Annealing behavior of severely-deformed titanium Grade 4

The static-annealing behavior and evolution of the microstructure-strength relationship of severely-deformed commercial-purity titanium Grade 4 over the temperature range of 50-850 degrees C (0.16-0.57 T-m , where T-m is the melting point) were established. The severely-deformed material was obtained via equal-channel angular pressing (ECAP) using the Conform (ECAP-C) technique at 200 degrees C to an effective accumulated true strain of 8.4. The resulting ultrafine structure was stable to 400 degrees C. The excellent thermal stability was concluded to be associated with a strain-aging effect, i.e., the enhanced diffusion of solutes within this temperature interval resulting in the formation of solute atmospheres at/near dislocations. At 450-500 'C, rapid growth of strain-free grains occurred, which eliminated the severely-deformed microstructure and promoted softening. This process was deduced to be controlled primarily by grain-boundary energy and therefore was interpreted primarily in terms of grain growth rather than discontinuous recrystallization expected in this temperature range. A further increase in annealing temperature to 600 degrees C led to normal grain growth. Analysis of the microstructure-strength relationship suggested a significant influence of mechanical twinning on yield strength of the fully-annealed material. At 600 degrees C and higher temperatures, dissolution of constituent iron-rich particles was observed. This promoted a partial a alpha -> beta transformation at the temperatures noticeably below the typical beta-transus of pure titanium (similar to 880 degrees C).
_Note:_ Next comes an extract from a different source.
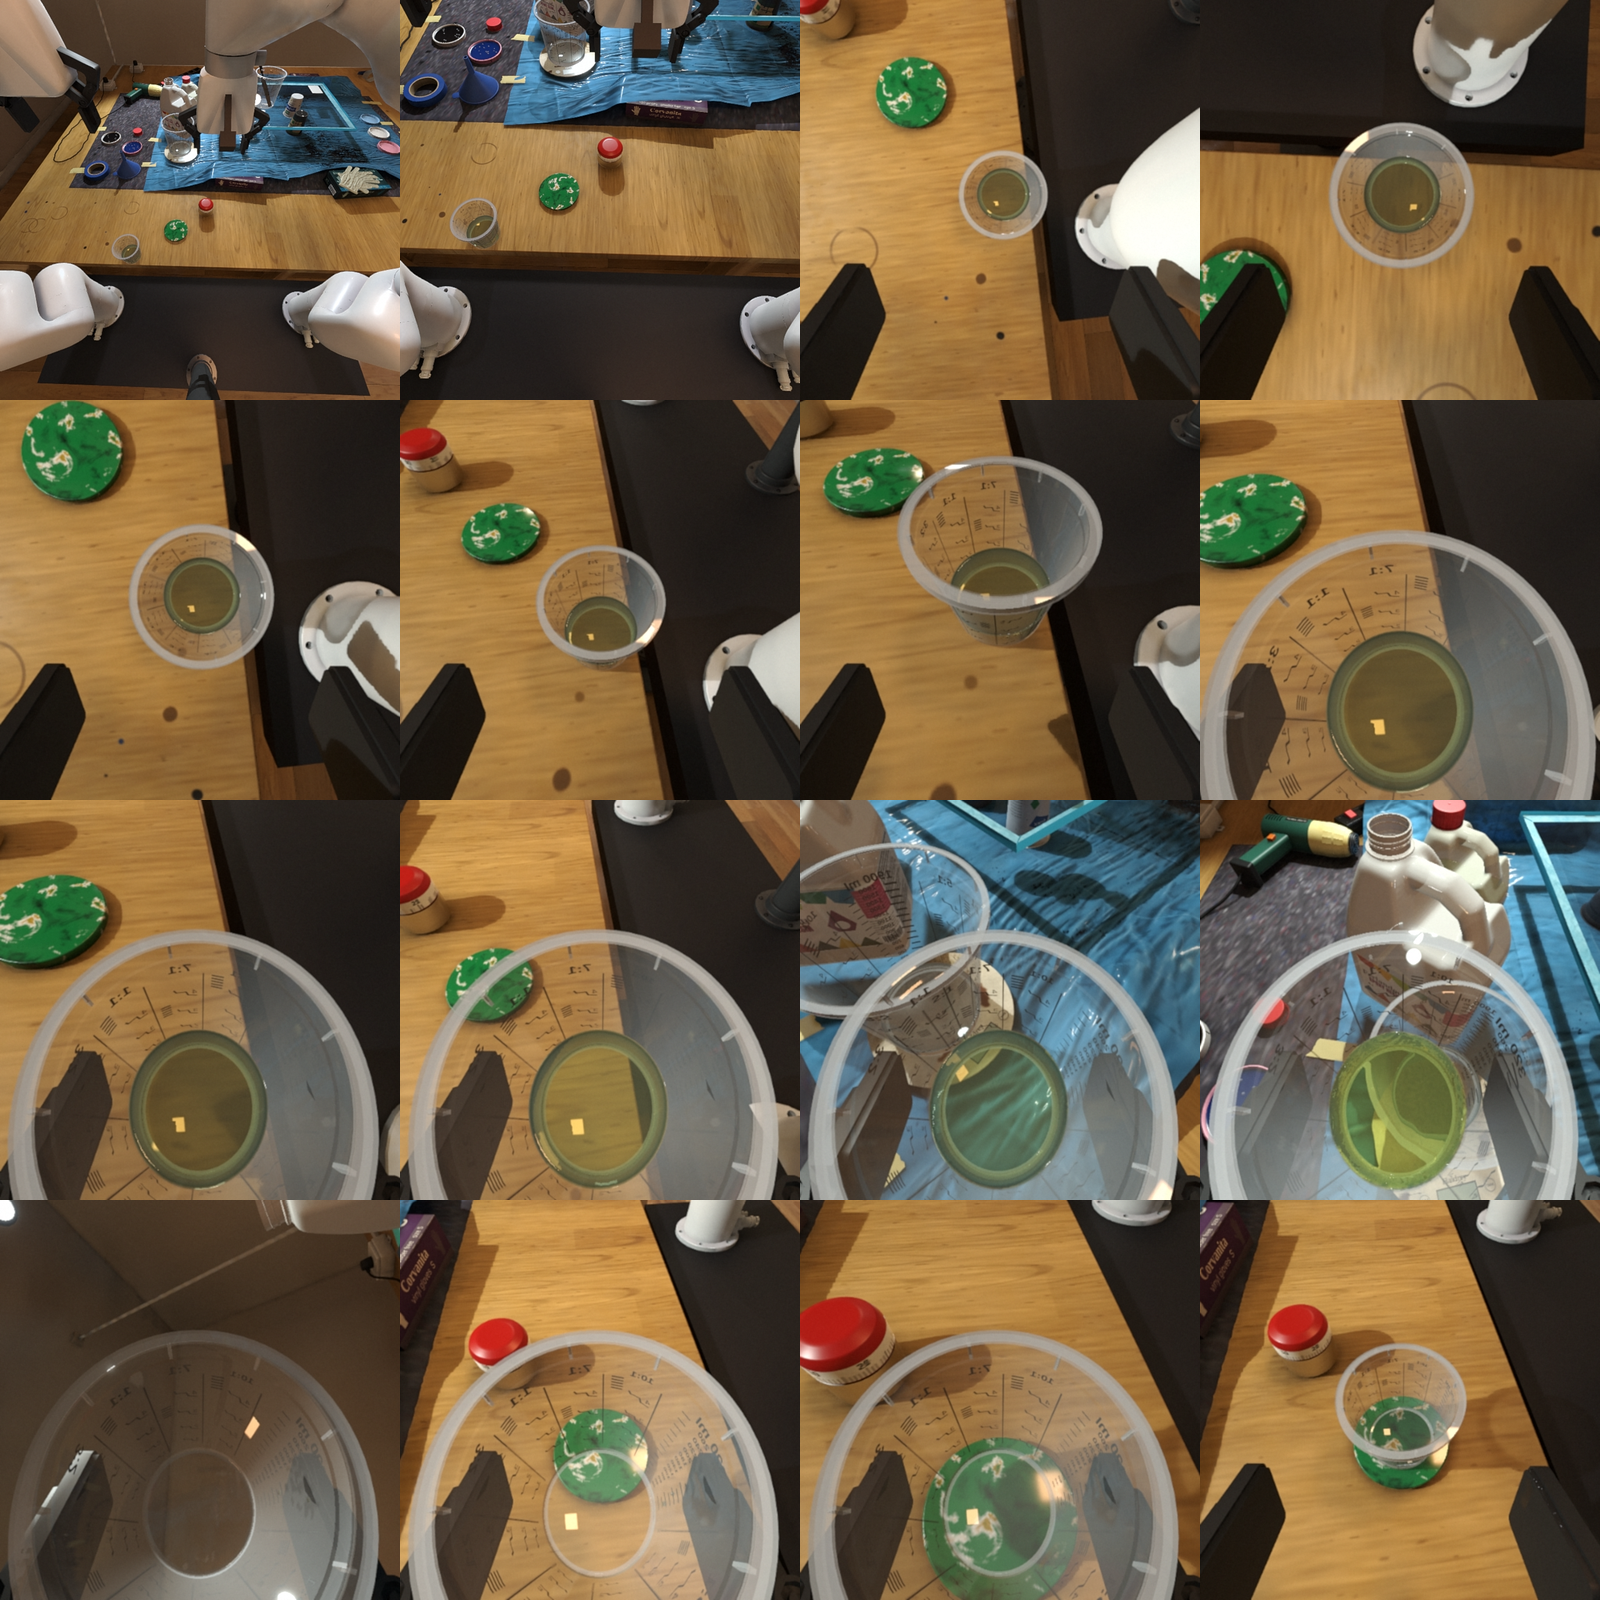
This phenomenon resulted in the precipitation of nanoscale beta particles which imparted substantial strengthening. Water quenching of the material annealed at 850 degrees C gave rise to a beta -> alpha' martensitic transformation. The latter process was governed by exceptionally strong variant selection and thereby provided a nearly-ideal restoration of crystallographic orientations of parent alpha-grains.